Snacks and breakfast cereals face different constraints because fibre can affect extrusion pressure, expansion, crispness, bowl life, binding, and seasoning adhesion. Dairy and beverage applications must manage solubility, sedimentation, viscosity, flavour release, and possible interactions with proteins or live cultures.
Kate Halliwell, chief scientific officer at the FDF, said: “Food and drink manufacturers have worked hard to develop new products and reformulate recipes to help people increase their fibre intake, while maintaining the taste, quality, and affordability that consumers expect.”
Factory performance sets the reformulation limit
The two-billion-serving total shows the cumulative effect of applying reformulation across products that already have national distribution. Repeat purchase still depends on taste, price, convenience, and familiarity, while changes in colour, firmness, dryness, or flavour can be interpreted as a decline in quality even when the nutritional specification improves.
Ingredient suppliers are developing more specialised systems as the competition around fibre formulation expands into gut-health positioning, texture management, prebiotic claims, and the use of processing side streams. Mainstream launches provide the volume needed to move those systems beyond small functional ranges.
Regulatory policy will influence which products manufacturers reformulate next. The FDF wants the government to reconsider proposed nutrient-profiling changes that could place advertising or promotional restrictions on some higher-fibre products, and it opposes mandatory healthier-food sales reporting unless the rules apply consistently across the food system.
A product can contain more fibre while remaining high in sugar, saturated fat, salt, or calories, so development teams have to work across the complete specification. Fibre content sits alongside nutrient profiling, allergens, claims, ingredient declarations, cost, processing behaviour, retailer standards, and portion size.
Optimising a single measure can create repeated reformulation if policy or customer requirements subsequently change. A biscuit, cereal, or yoghurt designed only to reach a fibre threshold may need further work when promotional rules, calorie targets, sugar limits, or front-of-pack expectations are applied.
Supply consistency becomes more demanding as volumes rise.

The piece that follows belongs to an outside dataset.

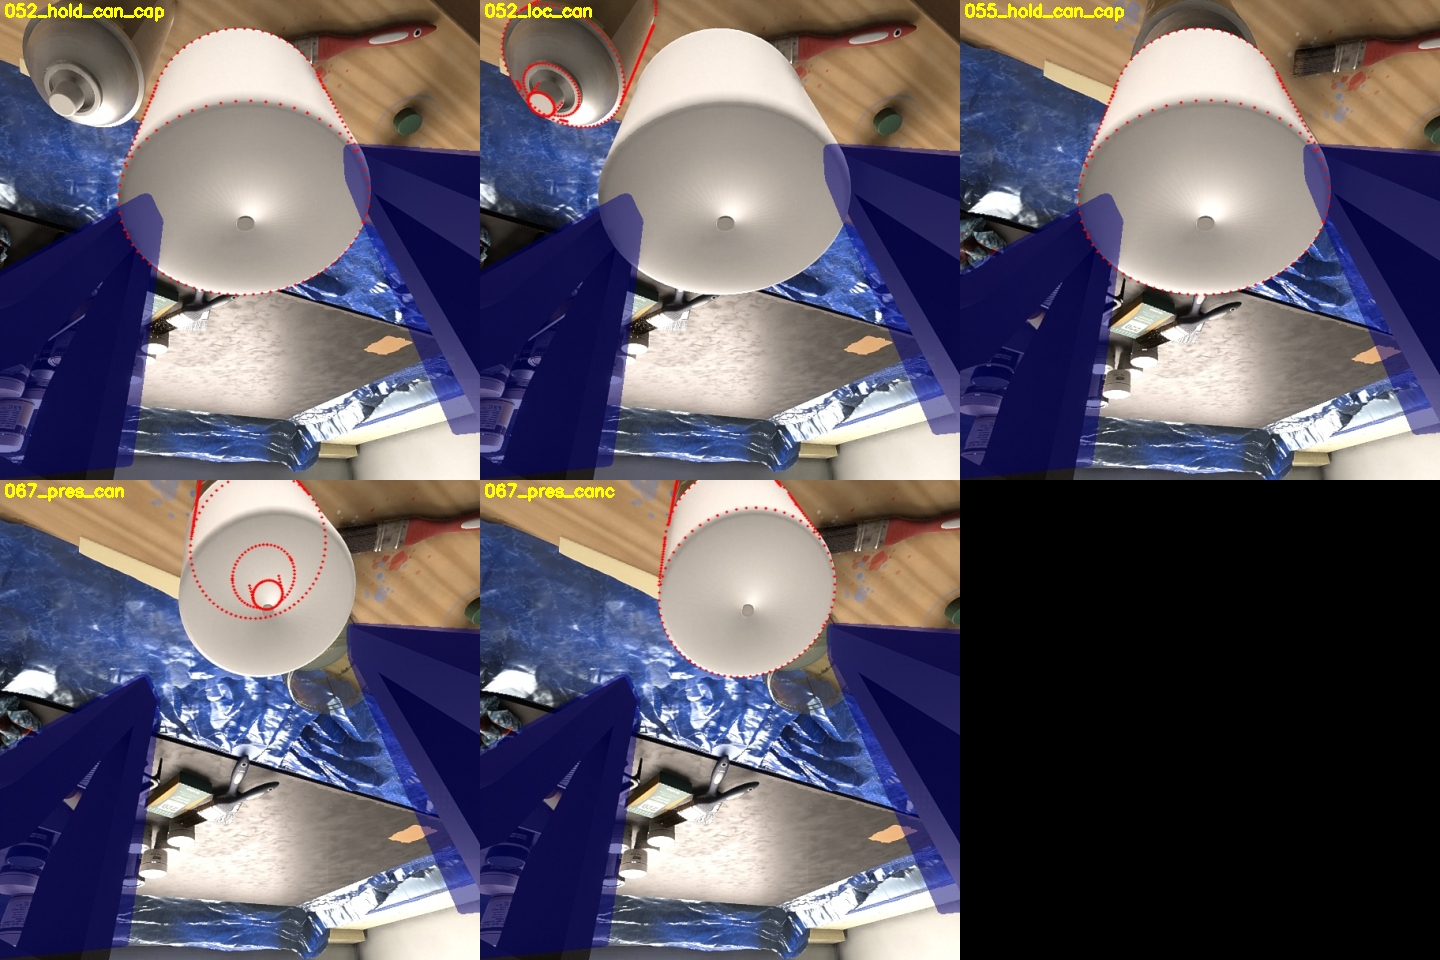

Specialist fibres may depend on imported crops or concentrated manufacturing capacity, while ingredients recovered from cereal, fruit, and vegetable side streams require stable colour, flavour, microbiology, particle size, functionality, and documentation before entering national recipes.
Ingredients that perform several functions offer the strongest production case. A fibre that manages water, supports structure, replaces some bulk removed during sugar reduction, or extends softness can improve processing as well as nutrition, reducing the cost of adding a claim without an operational benefit.
Scale-up remains a critical stage because a formula that performs in a development kitchen may behave differently under factory mixing energy, residence time, pumping, depositing, extrusion, fermentation, or baking. Pilot work, shelf-life testing, sensory evaluation, and line data are needed before a recipe becomes commercially dependable.
Affordability also constrains ingredient choice. Fibre systems vary widely in price and required inclusion rate, while processing changes can reduce output or increase waste if the recipe narrows the operating window. Reformulation has to hold margin and line efficiency alongside the nutritional target.
Action on Fibre has moved enrichment further into established bakery, snack, cereal, and dairy portfolios. Further progress will depend on ingredients that deliver reliable functionality, factories capable of holding revised processes, and rules that recognise improvement without presenting every higher-fibre product as nutritionally complete.